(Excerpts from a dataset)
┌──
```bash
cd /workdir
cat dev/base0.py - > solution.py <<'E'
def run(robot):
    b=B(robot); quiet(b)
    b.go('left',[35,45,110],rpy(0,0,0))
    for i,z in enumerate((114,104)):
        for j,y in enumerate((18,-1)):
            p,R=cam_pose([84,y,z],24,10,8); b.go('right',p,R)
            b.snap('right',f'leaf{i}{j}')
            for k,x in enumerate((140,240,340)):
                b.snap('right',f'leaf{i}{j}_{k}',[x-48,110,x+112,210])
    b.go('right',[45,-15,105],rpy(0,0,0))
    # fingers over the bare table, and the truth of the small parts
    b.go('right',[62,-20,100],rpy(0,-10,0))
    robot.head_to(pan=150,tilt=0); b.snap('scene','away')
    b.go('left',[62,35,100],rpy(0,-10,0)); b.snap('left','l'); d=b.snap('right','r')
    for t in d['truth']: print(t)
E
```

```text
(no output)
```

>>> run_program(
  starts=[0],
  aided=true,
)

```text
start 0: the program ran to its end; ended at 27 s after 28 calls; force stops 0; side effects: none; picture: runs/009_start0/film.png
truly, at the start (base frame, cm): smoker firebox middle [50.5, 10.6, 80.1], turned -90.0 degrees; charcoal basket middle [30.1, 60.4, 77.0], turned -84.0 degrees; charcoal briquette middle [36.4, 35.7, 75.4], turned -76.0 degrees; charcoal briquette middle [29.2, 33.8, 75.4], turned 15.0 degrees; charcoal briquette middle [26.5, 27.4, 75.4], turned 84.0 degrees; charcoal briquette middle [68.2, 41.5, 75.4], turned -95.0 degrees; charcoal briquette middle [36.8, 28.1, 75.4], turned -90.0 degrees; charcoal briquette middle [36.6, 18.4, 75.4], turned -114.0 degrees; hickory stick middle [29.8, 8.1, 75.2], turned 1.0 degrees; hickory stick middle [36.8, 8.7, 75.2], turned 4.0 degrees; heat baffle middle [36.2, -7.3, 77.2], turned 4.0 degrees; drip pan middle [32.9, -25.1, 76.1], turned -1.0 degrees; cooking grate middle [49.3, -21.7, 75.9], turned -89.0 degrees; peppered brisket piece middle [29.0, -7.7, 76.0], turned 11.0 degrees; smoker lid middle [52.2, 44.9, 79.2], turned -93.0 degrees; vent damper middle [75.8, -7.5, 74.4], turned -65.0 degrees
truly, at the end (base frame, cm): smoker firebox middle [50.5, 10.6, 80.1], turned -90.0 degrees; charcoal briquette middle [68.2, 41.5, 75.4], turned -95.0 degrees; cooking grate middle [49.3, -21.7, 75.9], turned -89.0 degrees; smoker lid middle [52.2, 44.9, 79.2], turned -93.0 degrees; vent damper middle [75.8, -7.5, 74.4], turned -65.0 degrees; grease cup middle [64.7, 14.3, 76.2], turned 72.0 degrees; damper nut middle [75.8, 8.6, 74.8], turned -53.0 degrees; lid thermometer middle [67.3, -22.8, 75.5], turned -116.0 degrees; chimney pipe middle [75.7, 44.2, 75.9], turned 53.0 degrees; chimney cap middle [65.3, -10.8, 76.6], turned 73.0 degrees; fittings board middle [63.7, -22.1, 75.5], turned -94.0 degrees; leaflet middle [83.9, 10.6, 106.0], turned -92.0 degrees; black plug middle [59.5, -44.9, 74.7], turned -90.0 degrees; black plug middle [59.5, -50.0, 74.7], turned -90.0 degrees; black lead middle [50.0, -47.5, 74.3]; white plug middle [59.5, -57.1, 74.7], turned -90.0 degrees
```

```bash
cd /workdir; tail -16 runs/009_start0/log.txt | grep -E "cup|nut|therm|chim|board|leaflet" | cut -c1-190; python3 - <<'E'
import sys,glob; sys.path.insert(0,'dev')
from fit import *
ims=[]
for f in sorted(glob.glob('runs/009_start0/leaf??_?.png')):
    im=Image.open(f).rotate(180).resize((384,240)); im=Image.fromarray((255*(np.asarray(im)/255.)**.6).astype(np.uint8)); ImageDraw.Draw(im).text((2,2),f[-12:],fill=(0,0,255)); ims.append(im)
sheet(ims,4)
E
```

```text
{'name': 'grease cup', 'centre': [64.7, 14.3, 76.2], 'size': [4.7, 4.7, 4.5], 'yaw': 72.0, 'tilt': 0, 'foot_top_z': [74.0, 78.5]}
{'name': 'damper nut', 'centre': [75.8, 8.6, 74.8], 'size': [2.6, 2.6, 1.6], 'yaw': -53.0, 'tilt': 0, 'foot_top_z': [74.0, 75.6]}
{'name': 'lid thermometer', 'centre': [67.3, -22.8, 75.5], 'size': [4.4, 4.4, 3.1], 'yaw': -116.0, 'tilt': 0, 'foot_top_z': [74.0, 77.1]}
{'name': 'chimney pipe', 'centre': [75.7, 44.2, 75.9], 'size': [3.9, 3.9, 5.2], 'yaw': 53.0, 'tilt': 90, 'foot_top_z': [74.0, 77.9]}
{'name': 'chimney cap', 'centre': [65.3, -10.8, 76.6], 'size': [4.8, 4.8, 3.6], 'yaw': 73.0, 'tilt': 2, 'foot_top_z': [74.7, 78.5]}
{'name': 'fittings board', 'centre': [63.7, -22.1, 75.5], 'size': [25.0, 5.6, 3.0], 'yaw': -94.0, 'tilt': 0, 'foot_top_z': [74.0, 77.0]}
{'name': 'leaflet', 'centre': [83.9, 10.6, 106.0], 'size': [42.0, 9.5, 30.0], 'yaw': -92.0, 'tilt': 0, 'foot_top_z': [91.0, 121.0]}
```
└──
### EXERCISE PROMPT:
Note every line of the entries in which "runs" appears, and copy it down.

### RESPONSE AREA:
start 0: the program ran to its end; ended at 27 s after 28 calls; force stops 0; side effects: none; picture: runs/009_start0/film.png
cd /workdir; tail -16 runs/009_start0/log.txt | grep -E "cup|nut|therm|chim|board|leaflet" | cut -c1-190; python3 - <<'E'
for f in sorted(glob.glob('runs/009_start0/leaf??_?.png')):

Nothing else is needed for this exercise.